Ей во благо – и это говорит человек, только что изнасиловавший ее! Причем таким доброжелательным и буквально отеческим тоном говорит, как будто…
Как будто верит своим собственным словам!
А кто знает – может быть, и верит.
– Я не хочу… – простонала девушка, пытаясь оттолкнуть от себя склонившегося над ней со шприцем в руке адвоката, что у нее, конечно же, не вышло.
– Ну, Ритка-маргаритка, не дури.
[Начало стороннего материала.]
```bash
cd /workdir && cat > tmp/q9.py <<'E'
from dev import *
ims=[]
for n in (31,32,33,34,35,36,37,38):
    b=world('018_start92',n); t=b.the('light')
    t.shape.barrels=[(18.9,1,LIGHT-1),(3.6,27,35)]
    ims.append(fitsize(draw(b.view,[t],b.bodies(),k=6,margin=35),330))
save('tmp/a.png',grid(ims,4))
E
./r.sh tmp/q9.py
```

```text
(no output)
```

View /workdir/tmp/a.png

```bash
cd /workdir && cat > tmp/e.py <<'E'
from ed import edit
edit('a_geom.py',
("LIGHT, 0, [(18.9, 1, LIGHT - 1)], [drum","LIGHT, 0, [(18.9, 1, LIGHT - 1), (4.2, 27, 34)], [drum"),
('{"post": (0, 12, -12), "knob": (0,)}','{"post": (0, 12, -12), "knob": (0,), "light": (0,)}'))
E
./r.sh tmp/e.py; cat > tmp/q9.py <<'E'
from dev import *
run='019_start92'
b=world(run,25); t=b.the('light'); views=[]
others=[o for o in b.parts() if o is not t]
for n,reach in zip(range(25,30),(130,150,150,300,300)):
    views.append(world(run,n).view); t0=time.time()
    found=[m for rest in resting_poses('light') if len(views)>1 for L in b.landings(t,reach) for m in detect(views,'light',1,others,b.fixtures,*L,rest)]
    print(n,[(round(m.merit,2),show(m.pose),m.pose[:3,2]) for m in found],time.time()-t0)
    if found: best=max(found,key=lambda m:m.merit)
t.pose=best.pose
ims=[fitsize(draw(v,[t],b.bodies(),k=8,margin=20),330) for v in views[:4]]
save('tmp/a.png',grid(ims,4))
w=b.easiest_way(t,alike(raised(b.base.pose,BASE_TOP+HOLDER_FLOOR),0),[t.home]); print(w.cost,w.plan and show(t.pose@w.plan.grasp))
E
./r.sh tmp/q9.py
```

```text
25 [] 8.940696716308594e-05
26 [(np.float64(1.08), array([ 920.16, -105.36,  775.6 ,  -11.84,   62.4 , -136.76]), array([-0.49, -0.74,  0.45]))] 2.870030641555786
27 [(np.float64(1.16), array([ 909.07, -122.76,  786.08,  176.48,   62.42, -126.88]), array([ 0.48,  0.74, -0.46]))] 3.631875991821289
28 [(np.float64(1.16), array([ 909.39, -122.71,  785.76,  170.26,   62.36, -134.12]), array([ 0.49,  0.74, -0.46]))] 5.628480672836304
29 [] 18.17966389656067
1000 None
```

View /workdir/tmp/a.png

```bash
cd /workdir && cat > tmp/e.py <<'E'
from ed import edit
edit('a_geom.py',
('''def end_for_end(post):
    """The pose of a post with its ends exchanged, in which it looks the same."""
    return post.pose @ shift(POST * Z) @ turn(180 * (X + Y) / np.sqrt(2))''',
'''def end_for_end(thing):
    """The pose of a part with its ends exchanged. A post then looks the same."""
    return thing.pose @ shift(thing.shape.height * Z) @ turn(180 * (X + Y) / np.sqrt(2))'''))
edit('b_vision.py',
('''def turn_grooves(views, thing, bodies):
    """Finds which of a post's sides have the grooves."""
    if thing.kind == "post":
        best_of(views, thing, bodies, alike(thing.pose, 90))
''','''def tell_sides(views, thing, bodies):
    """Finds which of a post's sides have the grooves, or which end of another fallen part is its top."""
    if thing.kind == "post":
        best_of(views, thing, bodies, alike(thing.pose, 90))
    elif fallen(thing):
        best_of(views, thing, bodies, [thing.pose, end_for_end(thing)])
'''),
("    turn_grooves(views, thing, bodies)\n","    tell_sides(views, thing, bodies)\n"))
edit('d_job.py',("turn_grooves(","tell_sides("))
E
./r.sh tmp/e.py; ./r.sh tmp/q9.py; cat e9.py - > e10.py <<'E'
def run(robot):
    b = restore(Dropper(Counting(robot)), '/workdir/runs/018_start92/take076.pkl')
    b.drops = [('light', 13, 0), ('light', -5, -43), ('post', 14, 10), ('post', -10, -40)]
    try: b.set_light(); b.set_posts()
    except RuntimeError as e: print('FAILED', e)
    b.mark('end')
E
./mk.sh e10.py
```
Если бы мы всегда делали только то, что хотим, что бы со всеми нами было?
И это говорит ей человек, только что давший волю своим скотским желаниям?
Видимо, она была до такой степени напряжена, что укол шприца пронзил ее тело резкой нестерпимой болью, гораздо более сильной, чем все, что ей довелось испытать в последние часы.
Рита закричала, причем кричала она так долго, что Барковский засуетился, начал хлестать ее по щекам, дергать за волосы и груди, бить кулаком в живот.
А она кричала и кричала, стараясь вложить в этот крик, пусть и тихий, пусть никому, кроме ее насильника, не слышный, все свое отчаяние, горечь и злость.
Наконец, из шкафа выскочил Гоша, притащивший целый чемоданчик со шприцами и ампулами. И потом уже он, этот красавец с обаятельной улыбкой и изумрудными глазами, кумир всех городских барышень, склонился над ней и всадил ей в предплечье еще одну инъекцию.
И только после третьей, которую тот же Гоша ввел ей в другую руку, перед глазами у Риты все закружилось, почернело, а потом в одно мгновение погасло, как будто оборвалась пленка в ее персональном фильме ужасов.
Фильме ужасов, в котором главной героиней была она сама.
Рита распахнула глаза, уверенная, что все еще находится на даче Барковских, в потайной комнате, где адвокат Лев Георгиевич при пособничестве его сынка Гоши долго и планомерно насиловал ее, после чего они пытались впрыснуть ей какую-то дрянь, явно желая ее умертвить.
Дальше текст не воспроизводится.